In 2005, Kapur signed to direct the mystery thriller Solace, with Bruce Willis attached to star.

===The Nine o'Clock War===
One of his projects was a film tentatively titled The Nine o'Clock War. He had planned this project with his longtime friend and previous collaborator Heath Ledger in the role of a popular television news anchor. It never happened as a result of the actor's unexpected death in 2008.

===TV series about Cleopatra===
In 2015, He was set to direct a series titled Cleopatra about Cleopatra of ancient Egypt, developed by David Ellender's Slingshot Global Media. It was reported that Jennifer Lawrence would star as Cleopatra. The project later got shelved.

===Bruce Lee biopic===
It was announced that he will direct Little Dragon, an authorized biopic of martial arts legend Bruce Lee. As of 2025, there is no information regarding the project.

===Sheikh Zayed biopic===
It was announced in 2018 that Kapur was developing a biopic of Muslim leader and former President of United Arab Emirates, Sheikh Zayed, and would direct from a screenplay written by Cliff Dorfman.

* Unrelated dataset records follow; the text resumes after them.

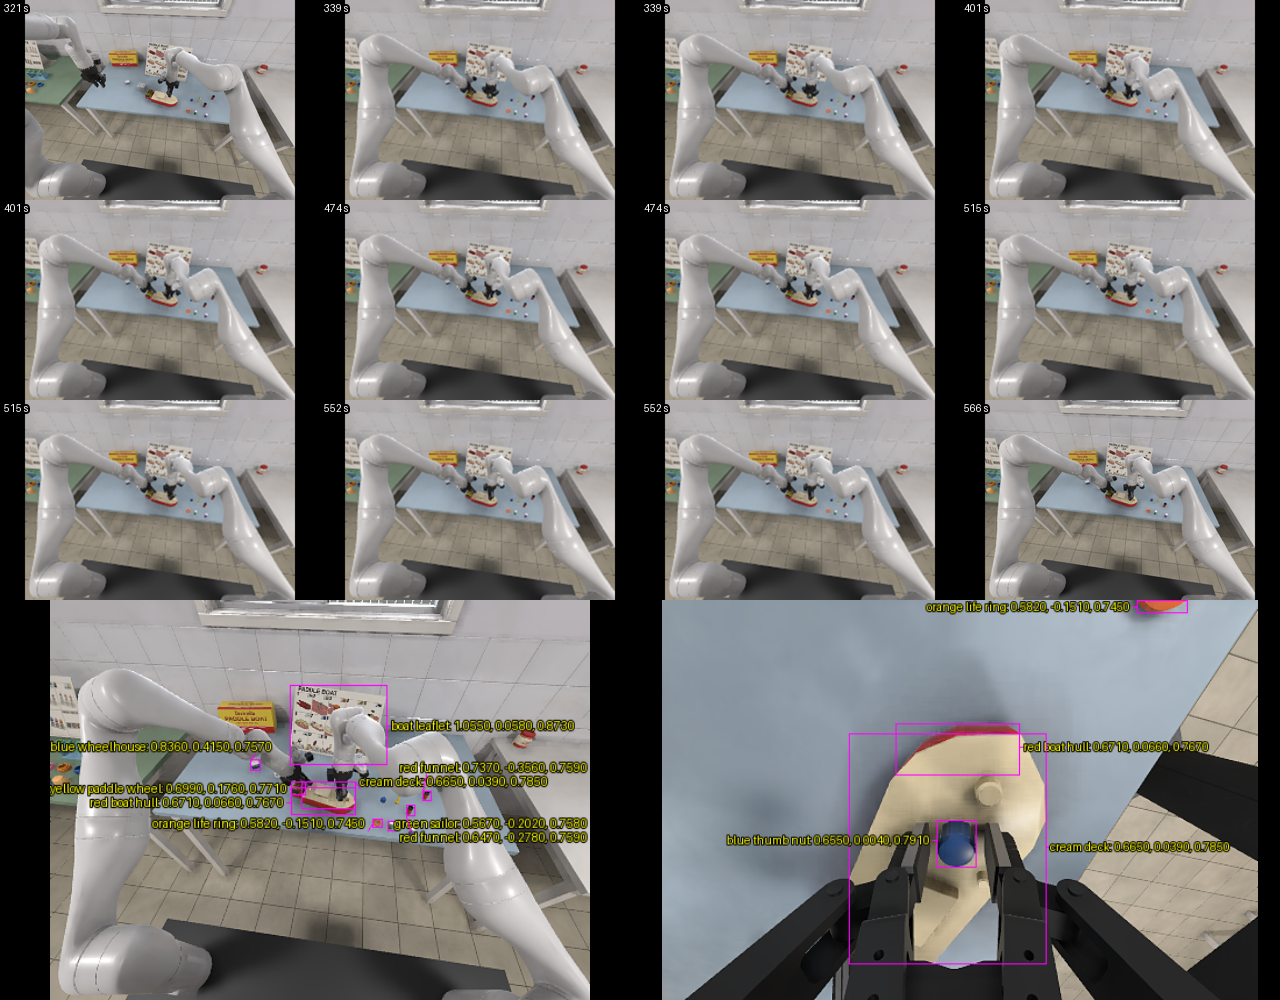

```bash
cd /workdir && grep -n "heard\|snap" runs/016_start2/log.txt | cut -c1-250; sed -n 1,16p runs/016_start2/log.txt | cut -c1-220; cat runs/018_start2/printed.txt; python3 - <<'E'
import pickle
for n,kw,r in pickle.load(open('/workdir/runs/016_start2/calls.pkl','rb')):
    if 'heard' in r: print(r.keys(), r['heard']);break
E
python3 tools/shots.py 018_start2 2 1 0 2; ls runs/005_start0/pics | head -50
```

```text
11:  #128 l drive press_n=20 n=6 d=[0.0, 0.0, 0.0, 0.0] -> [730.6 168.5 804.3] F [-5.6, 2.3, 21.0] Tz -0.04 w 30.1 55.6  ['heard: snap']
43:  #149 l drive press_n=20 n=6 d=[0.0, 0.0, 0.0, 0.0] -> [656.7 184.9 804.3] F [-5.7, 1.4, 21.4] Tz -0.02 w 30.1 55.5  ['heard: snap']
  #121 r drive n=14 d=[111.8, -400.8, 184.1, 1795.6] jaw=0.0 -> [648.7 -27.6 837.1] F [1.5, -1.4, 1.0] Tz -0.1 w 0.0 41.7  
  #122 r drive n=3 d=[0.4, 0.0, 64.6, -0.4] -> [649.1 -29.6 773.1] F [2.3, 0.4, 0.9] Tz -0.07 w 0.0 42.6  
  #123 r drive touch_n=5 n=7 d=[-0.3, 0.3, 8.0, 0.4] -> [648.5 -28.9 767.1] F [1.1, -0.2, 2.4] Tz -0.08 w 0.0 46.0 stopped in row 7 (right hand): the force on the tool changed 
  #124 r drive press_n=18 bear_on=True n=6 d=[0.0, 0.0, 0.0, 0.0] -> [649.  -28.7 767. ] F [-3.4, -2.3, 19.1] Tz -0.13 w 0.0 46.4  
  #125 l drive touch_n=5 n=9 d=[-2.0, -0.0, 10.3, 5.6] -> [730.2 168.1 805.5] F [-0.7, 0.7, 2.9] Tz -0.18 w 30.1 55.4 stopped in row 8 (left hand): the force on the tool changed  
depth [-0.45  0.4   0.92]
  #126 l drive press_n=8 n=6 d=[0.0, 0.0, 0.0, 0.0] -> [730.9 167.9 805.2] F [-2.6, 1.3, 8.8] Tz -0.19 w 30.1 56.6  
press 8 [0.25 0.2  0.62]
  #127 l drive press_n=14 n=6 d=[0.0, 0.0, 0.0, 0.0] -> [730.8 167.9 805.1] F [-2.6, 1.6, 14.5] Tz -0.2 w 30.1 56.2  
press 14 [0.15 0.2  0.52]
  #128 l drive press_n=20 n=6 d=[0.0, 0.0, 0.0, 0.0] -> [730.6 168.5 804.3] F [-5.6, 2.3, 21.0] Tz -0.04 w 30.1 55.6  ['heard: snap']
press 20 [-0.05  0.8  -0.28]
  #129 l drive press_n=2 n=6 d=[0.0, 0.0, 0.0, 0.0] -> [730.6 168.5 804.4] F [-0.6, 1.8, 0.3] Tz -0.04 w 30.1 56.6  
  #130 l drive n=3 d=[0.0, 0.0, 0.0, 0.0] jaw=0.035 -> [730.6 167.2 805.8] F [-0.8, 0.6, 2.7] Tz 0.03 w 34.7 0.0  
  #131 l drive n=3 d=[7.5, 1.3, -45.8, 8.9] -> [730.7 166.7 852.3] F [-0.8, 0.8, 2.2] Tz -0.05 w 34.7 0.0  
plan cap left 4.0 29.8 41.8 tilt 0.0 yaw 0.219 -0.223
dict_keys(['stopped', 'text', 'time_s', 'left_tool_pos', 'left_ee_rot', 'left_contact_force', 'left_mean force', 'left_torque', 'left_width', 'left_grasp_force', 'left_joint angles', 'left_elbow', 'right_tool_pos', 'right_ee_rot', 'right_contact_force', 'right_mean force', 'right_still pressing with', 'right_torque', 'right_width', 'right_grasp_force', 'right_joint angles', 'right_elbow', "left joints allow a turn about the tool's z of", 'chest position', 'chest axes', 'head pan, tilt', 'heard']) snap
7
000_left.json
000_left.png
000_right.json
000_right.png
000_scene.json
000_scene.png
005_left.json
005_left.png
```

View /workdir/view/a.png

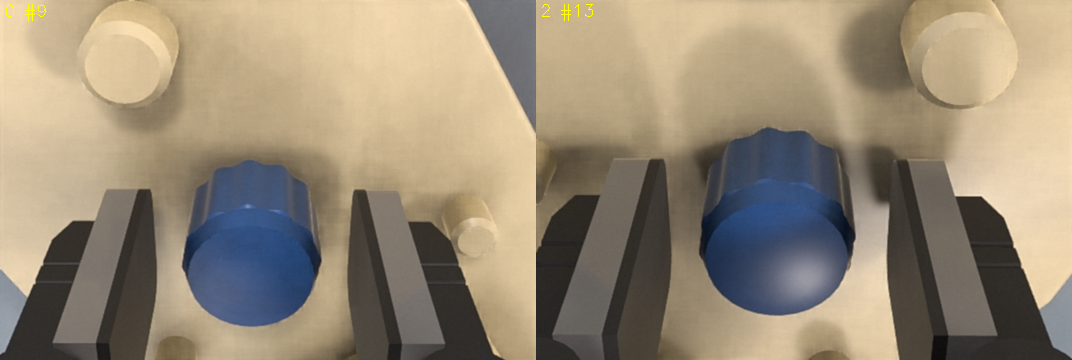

===Ibis Trilogy TV series===
It was announced in March 2019 that Kapur will be directing a TV series for Endemol Shine based on historical novels by Amitav Ghosh, known as the "Ibis Trilogy", which details the opium wars among Britain, India and China in the mid-19th century.

===Shiva Trilogy TV series===
Kapur is all set to adapt Amish Tripathi's critically acclaimed book series Shiva Trilogy into a television web show. He will be co-directing the show with Suparn Verma.

===Masoom... The New Generation===
As of 2023, a sequel to Kapur's first film Masoom was being planned, under the title Masoom... The New Generation, with him returning to direct.

===Ebony McQueen===
In 2024, it was reported that Kapur was hired by Dave Stewart to direct the 1960s/70s coming-of-age story Ebony McQueen, inspired by Stewart's teen years in the North East of England.

==Abandoned projects==
===Joshilaay===

He was originally the director of the 1989 film Joshilaay, which starred Sunny Deol, Anil Kapoor, Sridevi and Meenakshi Sheshadri, then he left the production halfway, and its producer Sibti Hassan Rizvi completed the film.

===Barsaat===

In 1992, he had shot some scenes for Barsaat, which originally was titled Champion, and it was going to be the debut film of Bobby Deol, but he left the production and was replaced by Rajkumar Santoshi.

===Dushmani===

In 1995, he partly directed Dushmani, starring Sunny Deol, Jackie Shroff and Manisha Koirala, then its producer Bunty Soorma completed the film.

===Roop Ki Rani Choron Ka Raja===

Roop Ki Rani Choron Ka Raja was announced in 1987 with Shekhar as the director, but he left the film stating "it (film) lacked soul." He was replaced by Satish Kaushik.

===Prem===

Shekhar was attached as a director. He convinced Tabu to stay in India and abandon her plans for her higher studies for this film but he never got on board with the project as a director. Later, Satish Kaushik directed the film.

===Raja===

This movie was supposed to be Shekhar's debut directorial, but he did not direct this movie for unknown reasons and it was directed by Indra Kumar. Sanjay Kapoor shared in an interview "Shekhar Kapur was initially supposed to direct Prem...the problem with Shekhar is that he is a very lazy guy, which is why he has made such few films over 30 years. He never wanted to start it, and that led to my frustration."

===Steinbeck's Point of View===
In 1999, Kapur struck a deal with Warner Bros. and Bel Air Entertainment to make Steinbeck's Point of View his next directorial assignment, but he left the project in favour of making The Four Feathers instead.

===The Phantom of the Opera===
In 1999, Kapur was developing to direct the long-awaited screen adaptation of Andrew Lloyd Webber's hit musical The Phantom of the Opera, planning to cast Antonio Banderas and Catherine Zeta-Jones in the main roles. However he left the project.

===Superman Lives===
Kapur was offered to direct Superman Lives after Tim Burton had dropped out, but he turned it down.